Miller plateau in Buck Converter Synchronous

[Occio]

Hi, I can't understand why in hard switching there is Miller plateau but no presence of it in soft switching. I don't know if I'm thinking well considering Miller plateau effect: when, for example in the high-side FET turn-on with high load, when ids = iL, vgs = Vth + iL/gm and so it remains constant during vds reaches zero. But why in soft switching it doesn't happen? I read that I have to consider the polarity of Cgd: in hard switching vgd goes from negative to positive values while in soft switching it remains always positive. How can I connect the two things?
Thanks!

 

[unclejed613]

https://www.vishay.com/docs/73217/an608a.pdf

because you have two capacitances at work, Cgd and Cgs.

from page 3

The slope of the Miller Plateau is generally shown to have a zero, or a near-zero slope, but this gradient depends on the division of drive current between Cgd and Cgs. If the slope is non-zero then some of the drive current is flowing into Cgs. If the slope is zero then all the drive current is flowing into Cgd. This happens if the Cgd x Vgd product increases very quickly and all the drive current is being used to accommodate the change in voltage across Cgd. As such, QGD is the charge injected into the gate during the time the device is in the Miller Plateau. It should be noted that once the plateau is finished (when Vds reaches its on-state value), Cgd becomes constant again and the bulk of the current flows into Cgs.

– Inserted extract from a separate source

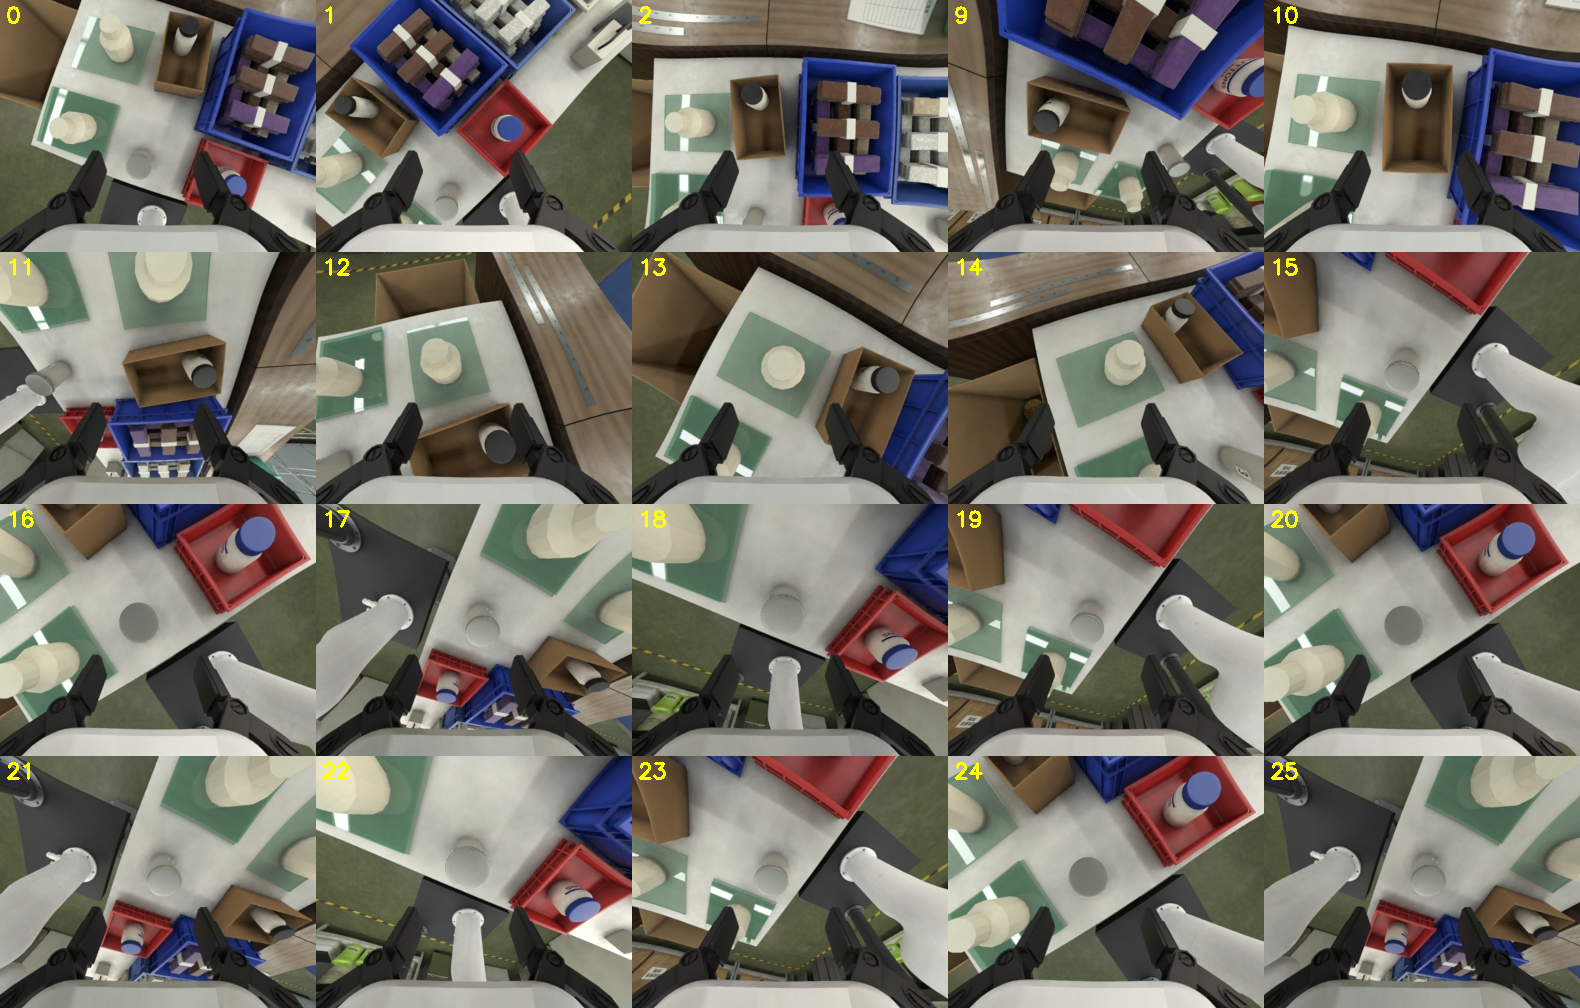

The gradient is not as steep as it was in the first period t2, because Cgd is much larger and closer in magnitude to that of Cgs.

 

[Occio]

https://www.vishay.com/docs/73217/an608a.pdf

because you have two capacitances at work, Cgd and Cgs.

from page 3

Thank you, it was what I was looking for. I read some time ago this paper from Vishay, but I didn't remember it anymore. Thanks again!